The project is led by Professor Zhu and involves Assistant Professor Kotaro Hara, also of the School of Computing and Information Systems, SMU, as well as Franklin Li Mingzhe, a doctoral candidate, and Associate Professor Patrick Carrington, both of the Human-Computer Interaction Institute at Carnegie Mellon University in the US.
Gruelling AI training
At its core, the project tackles three key problems in embodied AI’s current form, Professor Zhu explained.
Firstly, many current systems rely too heavily on large language models (LLMs) trained on general world knowledge, which can lead to “unrealistic or irrelevant plans”. Examples of LLMs include AI-powered applications such as ChatGPT and DeepSeek that are designed to understand and produce human-like text.
Secondly, the research notes, embodied AI, as it is, lacks awareness of environmental changes, and is hence unable to track surrounding changes, even small ones. Lastly, it is inflexible and incapable of adapting to elements that are out of place vis-à-vis its coded blueprint.
The project aims to resolve these issues through, among other things, vigorous and detailed training. This includes feeding its AI software with roughly 200 distinct kitchen tasks in video form, each repeated about 300 times.
In total, the system will analyse and learn from some 60,000 high-quality video sequences aimed at tracking all potential changes in the task environment. As the project notes, existing work in video understanding “often neglects the complexities of tracking objects … in dynamic, interactive environments.”
“By incorporating first-person perspectives and real-time object state tracking, [the project] will provide new insights into building embodied AI systems,” it states.
The project also plans to develop a LLM to allow an embodied agent to refine tasks on the fly based on real-time feedback. In other words, it allows the robot to learn from what it sees and senses to refine its next move on the spot, rather than rigidly following a preset script. This, Professor Zhu added, makes the agent “more flexible, reliable, and responsive in everyday situations.”
Hence, using the earlier coffee-making example, if a robot is unable to find a mug in the expected location, it may then infer through its LLM that mugs are typically stored in cupboards. It will then update its task plan to include new subgoals such as "open cupboard" and "search for mug" before making that cup of coffee.
As the research notes, the “success of this project could reshape the research landscape in embodied agents.”
Modular, plug-and-play approach
Not surprisingly, Professor Zhu said, his team’s research will be designed in a way that can be directly integrated with future adaptive AI models. This is to avoid falling behind the curve given the rapid pace of technological development.
“Our focus is on general and transferable algorithms, not on a single model snapshot,” he said.
“Rather than competing with every new model, we will design our framework to be modular and plug-and-play. That’s how we remain relevant and resilient in a fast-moving field.”
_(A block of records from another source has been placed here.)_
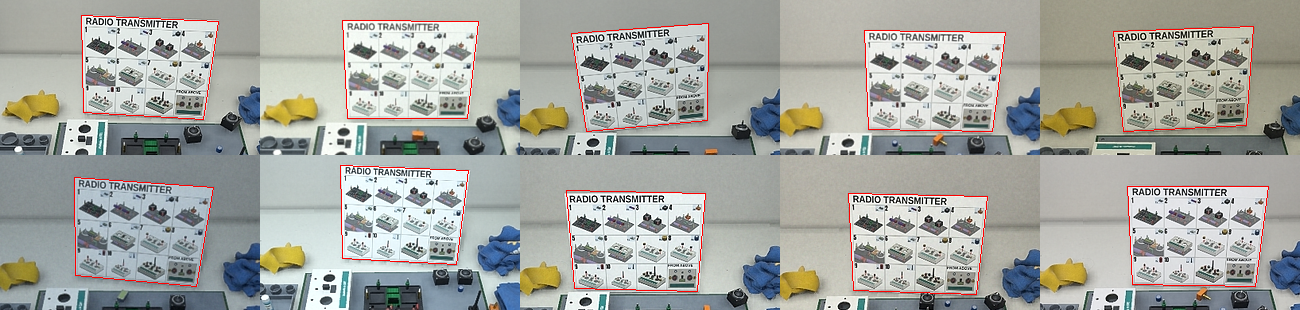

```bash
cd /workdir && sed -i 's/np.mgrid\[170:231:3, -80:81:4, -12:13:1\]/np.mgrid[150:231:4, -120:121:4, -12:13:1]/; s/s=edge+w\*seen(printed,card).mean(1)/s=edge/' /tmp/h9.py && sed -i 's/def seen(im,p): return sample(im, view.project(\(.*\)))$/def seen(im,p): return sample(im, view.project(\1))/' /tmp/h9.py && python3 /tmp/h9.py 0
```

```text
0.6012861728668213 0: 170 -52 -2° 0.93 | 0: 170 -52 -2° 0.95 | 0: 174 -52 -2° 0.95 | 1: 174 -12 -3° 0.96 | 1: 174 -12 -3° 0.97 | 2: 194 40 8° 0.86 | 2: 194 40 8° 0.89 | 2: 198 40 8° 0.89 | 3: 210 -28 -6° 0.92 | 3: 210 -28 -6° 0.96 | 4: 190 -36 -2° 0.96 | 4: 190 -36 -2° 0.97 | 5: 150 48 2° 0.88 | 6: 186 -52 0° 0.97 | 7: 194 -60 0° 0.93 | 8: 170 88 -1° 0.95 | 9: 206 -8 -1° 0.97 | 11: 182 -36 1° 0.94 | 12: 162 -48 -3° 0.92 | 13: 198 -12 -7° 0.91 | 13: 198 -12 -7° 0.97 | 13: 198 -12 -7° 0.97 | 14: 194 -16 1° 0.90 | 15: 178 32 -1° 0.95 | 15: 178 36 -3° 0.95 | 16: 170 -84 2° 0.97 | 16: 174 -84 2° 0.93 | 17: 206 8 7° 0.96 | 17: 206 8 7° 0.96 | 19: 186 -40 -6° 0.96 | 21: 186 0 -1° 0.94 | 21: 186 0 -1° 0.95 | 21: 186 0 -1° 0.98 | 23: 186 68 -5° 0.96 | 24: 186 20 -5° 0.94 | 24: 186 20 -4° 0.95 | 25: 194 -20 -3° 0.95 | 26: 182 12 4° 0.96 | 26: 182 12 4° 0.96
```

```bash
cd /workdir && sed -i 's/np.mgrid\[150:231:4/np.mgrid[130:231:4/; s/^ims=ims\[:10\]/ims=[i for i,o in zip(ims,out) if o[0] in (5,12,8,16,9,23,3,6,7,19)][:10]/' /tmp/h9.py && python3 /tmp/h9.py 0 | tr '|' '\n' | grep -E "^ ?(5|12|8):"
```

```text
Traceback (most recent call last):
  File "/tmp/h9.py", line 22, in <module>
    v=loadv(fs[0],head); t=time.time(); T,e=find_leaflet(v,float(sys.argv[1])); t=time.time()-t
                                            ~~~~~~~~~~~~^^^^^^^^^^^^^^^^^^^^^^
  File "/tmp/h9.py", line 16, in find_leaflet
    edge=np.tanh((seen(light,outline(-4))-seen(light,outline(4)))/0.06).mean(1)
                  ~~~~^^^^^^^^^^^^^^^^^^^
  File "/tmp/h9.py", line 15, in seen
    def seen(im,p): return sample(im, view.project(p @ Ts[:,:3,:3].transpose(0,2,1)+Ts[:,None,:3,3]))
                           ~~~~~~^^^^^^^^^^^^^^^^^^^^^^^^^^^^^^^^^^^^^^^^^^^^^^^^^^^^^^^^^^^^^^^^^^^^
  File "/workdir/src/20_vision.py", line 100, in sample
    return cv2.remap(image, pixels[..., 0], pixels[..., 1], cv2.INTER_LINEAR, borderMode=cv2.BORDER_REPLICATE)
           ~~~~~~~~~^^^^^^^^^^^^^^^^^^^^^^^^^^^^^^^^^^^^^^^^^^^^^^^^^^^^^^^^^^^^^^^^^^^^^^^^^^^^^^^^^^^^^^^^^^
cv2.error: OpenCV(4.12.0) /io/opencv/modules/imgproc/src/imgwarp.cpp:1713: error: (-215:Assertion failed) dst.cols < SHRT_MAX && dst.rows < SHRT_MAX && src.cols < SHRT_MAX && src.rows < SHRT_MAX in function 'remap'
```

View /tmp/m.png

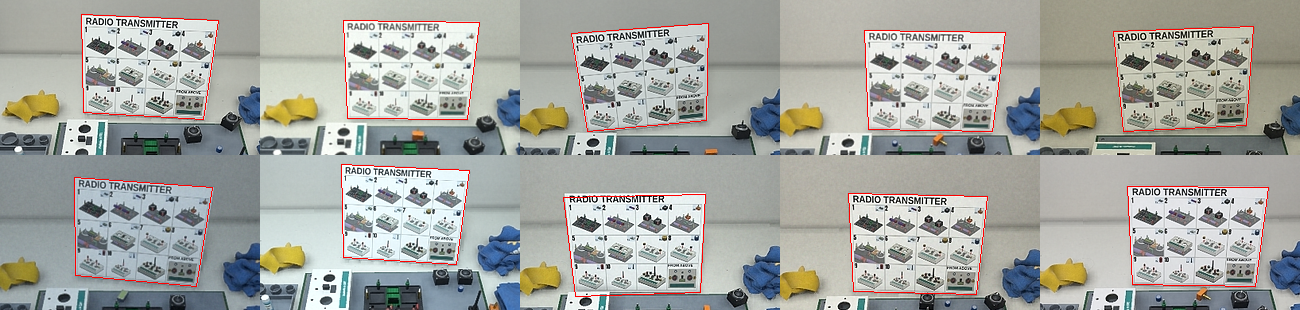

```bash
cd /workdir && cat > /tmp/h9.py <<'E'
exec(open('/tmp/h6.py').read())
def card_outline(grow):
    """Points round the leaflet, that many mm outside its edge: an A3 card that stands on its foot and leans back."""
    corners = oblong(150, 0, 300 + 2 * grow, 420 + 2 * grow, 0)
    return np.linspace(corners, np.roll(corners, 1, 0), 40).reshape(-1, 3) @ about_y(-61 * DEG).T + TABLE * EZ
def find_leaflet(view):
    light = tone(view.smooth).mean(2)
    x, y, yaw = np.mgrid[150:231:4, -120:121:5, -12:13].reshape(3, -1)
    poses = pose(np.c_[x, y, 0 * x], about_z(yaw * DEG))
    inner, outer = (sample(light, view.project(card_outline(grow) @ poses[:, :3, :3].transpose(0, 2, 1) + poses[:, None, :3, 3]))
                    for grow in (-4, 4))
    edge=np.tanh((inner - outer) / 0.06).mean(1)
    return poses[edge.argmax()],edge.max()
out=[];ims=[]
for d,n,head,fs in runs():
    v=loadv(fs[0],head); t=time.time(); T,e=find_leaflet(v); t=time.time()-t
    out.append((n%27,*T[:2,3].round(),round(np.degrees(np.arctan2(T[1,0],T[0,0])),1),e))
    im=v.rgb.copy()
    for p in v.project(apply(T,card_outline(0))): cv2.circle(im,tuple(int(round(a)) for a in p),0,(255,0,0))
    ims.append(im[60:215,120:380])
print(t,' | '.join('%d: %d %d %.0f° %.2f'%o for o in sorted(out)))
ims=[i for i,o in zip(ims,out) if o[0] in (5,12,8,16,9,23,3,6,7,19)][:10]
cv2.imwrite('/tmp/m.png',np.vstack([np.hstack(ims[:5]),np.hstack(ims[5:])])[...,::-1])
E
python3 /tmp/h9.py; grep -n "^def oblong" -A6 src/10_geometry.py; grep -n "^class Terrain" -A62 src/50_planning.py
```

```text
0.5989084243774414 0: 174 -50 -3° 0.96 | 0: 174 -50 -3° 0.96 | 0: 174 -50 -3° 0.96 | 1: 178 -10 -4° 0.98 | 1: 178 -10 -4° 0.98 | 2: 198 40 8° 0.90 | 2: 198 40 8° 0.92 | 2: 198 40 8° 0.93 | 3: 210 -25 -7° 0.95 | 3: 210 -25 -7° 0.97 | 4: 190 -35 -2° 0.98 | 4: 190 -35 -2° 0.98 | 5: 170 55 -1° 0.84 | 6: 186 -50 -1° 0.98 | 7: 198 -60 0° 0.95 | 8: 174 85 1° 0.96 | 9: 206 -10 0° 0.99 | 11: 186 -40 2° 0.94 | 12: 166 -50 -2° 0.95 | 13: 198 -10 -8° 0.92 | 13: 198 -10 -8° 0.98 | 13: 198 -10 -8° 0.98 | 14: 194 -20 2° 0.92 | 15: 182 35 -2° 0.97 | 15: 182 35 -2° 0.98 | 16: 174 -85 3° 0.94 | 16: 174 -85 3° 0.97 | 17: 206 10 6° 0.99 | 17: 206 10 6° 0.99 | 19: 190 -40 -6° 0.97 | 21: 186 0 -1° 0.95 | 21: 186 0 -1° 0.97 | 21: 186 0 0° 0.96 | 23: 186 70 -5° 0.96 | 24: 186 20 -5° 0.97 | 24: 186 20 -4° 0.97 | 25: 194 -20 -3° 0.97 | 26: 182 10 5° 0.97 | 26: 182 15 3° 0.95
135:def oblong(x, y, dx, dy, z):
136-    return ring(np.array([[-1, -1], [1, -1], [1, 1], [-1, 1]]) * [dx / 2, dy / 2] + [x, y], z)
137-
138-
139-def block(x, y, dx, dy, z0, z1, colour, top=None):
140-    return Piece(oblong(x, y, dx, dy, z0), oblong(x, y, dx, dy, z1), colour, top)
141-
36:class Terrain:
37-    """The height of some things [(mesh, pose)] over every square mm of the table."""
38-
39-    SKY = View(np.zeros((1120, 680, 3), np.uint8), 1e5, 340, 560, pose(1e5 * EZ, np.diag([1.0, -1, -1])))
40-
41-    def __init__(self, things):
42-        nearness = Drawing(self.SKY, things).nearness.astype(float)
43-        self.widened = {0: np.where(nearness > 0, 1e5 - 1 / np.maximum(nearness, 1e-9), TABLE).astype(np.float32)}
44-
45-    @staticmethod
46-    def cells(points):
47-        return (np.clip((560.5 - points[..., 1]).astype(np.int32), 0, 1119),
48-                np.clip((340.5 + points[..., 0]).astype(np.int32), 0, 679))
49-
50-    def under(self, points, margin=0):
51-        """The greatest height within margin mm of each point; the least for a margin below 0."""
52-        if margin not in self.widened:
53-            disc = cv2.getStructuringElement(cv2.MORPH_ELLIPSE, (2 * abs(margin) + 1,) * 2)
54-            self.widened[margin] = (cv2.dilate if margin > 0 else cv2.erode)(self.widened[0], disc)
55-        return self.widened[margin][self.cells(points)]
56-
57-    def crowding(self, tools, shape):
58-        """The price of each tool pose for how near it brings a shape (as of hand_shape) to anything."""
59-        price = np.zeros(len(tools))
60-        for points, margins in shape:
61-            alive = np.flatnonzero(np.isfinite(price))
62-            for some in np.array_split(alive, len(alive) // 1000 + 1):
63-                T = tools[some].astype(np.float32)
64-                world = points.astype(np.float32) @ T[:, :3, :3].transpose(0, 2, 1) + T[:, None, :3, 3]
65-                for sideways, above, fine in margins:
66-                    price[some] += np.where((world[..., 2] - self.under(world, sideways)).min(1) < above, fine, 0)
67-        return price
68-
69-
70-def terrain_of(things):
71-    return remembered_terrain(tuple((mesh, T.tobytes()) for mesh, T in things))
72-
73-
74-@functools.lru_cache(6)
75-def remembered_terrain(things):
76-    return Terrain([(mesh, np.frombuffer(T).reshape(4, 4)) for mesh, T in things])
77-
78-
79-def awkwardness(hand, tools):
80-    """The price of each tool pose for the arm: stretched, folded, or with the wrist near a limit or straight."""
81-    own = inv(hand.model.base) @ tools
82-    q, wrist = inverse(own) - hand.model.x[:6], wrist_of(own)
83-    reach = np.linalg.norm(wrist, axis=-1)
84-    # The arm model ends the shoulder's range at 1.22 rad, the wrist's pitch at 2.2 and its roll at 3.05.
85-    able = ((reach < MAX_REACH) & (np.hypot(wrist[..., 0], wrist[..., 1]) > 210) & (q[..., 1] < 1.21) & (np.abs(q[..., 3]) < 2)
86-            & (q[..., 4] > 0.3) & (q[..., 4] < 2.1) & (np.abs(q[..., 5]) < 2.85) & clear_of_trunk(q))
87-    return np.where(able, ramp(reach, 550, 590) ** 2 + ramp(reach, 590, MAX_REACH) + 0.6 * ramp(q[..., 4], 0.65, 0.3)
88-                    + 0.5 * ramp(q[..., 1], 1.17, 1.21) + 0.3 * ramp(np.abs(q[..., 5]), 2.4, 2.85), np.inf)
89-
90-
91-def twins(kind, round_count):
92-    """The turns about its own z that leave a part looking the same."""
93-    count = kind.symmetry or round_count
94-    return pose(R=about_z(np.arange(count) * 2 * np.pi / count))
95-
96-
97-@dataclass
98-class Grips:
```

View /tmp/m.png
The academic is also sanguine about the risk of AI misbehaving or going rogue, a concern that has emerged lately among experts. Is he at all worried, particularly with using embodied agents to help physically weaker demographics such as the elderly and infirmed?
Safety, he said, is always a key consideration in any project that “aims to move embodied AI systems towards deployment in the physical world.” The best methods to mitigate concerns are “through human-in-the-loop supervision, rule-based constraints, and extensive real-world testing” before any deployment in sensitive contexts like elder care or healthcare.
“These ensure that embodied agents act within well-defined boundaries and always under human oversight,” Professor Zhu said.
“Ultimately, the goal is to develop empathetic, environment-aware AI assistants that complement human care and promote safer, more independent living.”